The issue of torture in particular is not a small one. We know, because various columnists told us so, that torture became a subject at Washington dinner parties shortly after September 11. Or, one might say, September 11 provided the pretext and incentive for discussions that the participants had been working toward for a protracted period of time. The decay and crisis of bourgeois-democratic institutions did not begin then, but those processes were given a great boost. Something was unleashed in the ruling elite, in the so-called intelligentsia and among a section of pseudo-artists. They no longer had to hold back, they could be themselves!
Bloody, lawless, sadistic revenge against one's enemies has become an ever-more acceptable theme in film and television. Kill Bill and Sin City are stupid, filthy works. The filmmakers of course are not entirely conscious of the significance of their efforts; no, no, if they were more conscious, they would not be half so useful. They are disoriented, bitter at real and imagined enemies, confused, socially ignorant, "playful," profoundly unserious. Getting wealthy in the process, of course. This is not genuine "nihilism," it is a mere market product, without the slightest sincerity or depth.
Such films (along with television programs like 24 on Murdoch's Fox Television) are helping to accustom and inure the US population to the torture of prisoners and other forms of mistreatment and abuse. They play a material role in the drive toward a police state. There is a whiff of fascism in the artistic air.
I received a letter rejecting my comments on Sin City, arguing that, after all, the film was anti-establishment, anti-authority, that I was exaggerating its reactionary character, etc.
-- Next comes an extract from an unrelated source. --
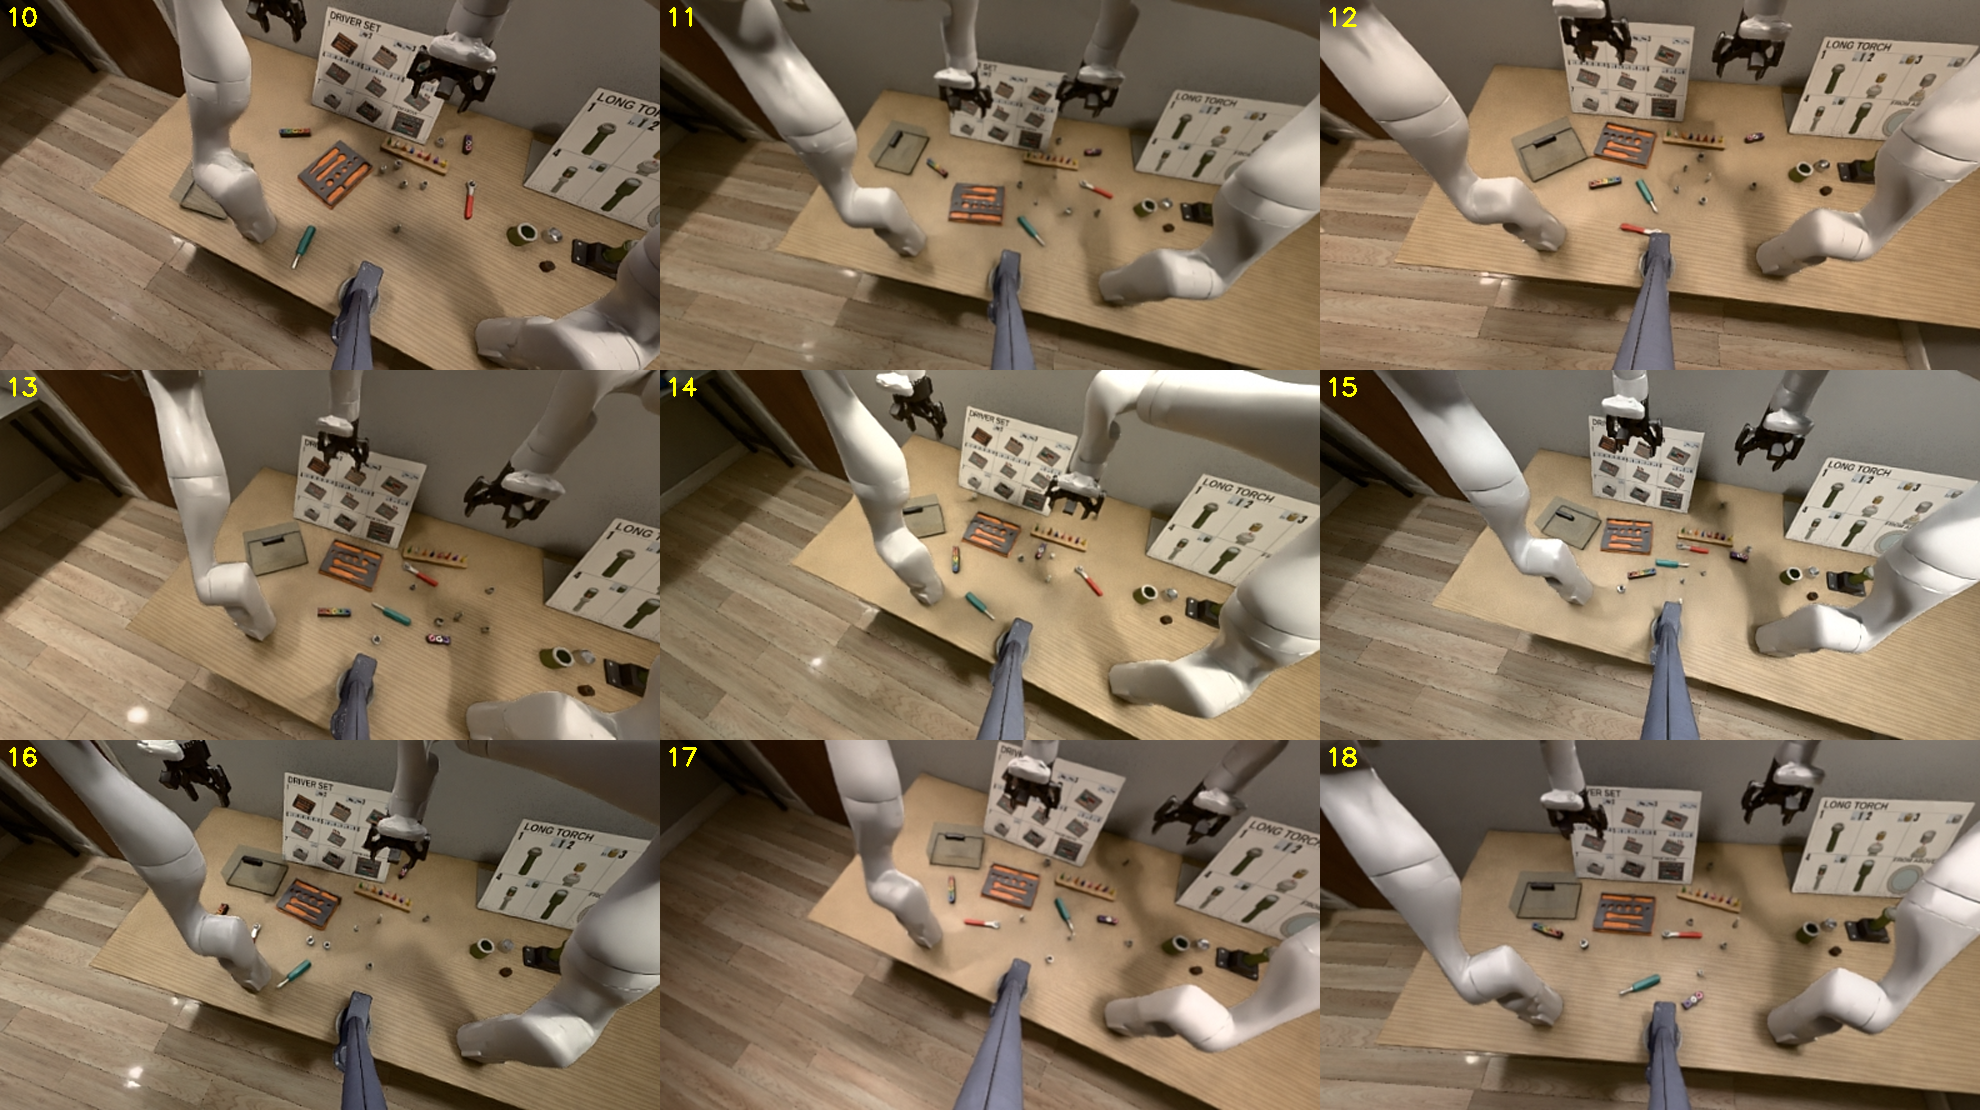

The letter writer hadn't thought it through at all. One has only to read the right-wing Web sites and blogs to see the same kind of porno-sadistic language as one finds in Kill Bill and Sin City. Much of it is directed against authority, of a kind. There is a right-wing and a left-wing critique of bourgeois democracy. We opposed Clinton, but we were not indifferent to a coup attempt in the guise of a manufactured sex scandal.
In any event, in my view, the systematic exposure and discrediting of certain charlatans, like Tarantino, is an essential task of film criticism today. It is an elementary act of cultural hygiene. The aura surrounding such figures, created by sycophantic critics, should be dispelled, their reputations shattered and their intellectual-artistic poverty laid bare. These things have real consequences.
So you see why I'm still unsatisfied with "mystery" and so forth. We are not discussing these things in a vacuum. Events are pressing. I apologize, but I'm very much concerned with earthly matters. I think you slightly misinterpreted Voronsky. His point was that the artist doesn't create beauty or ugliness, that they exist independently, that the artist needs to go beyond his ego and "surrender," "sink in" to the real. That's where I believe our concentration needs to be, whatever the artistic means or forms we choose in the end. What is the present state of life on this planet? What is the psychology of men and women? What are they feeling and thinking? Does this feeling and thinking correspond to the character of their lives? What is their economic state? Are they suffering? In what ways are they suffering? What is to be done?
Art ought not to be instructional, because that is not art's purpose. Hegel wrote about this very well. He made the point that by making art into instruction the content is "expounded directly and obviously as abstract proposition, or general theorem," and not indirectly in the concrete form of the work. But this divides the work and makes artistic form a mere "husk which is expressly pronounced to be mere husk." This is didactic art, much so-called political art. The form is a mere coating for an undissolved lump in the middle.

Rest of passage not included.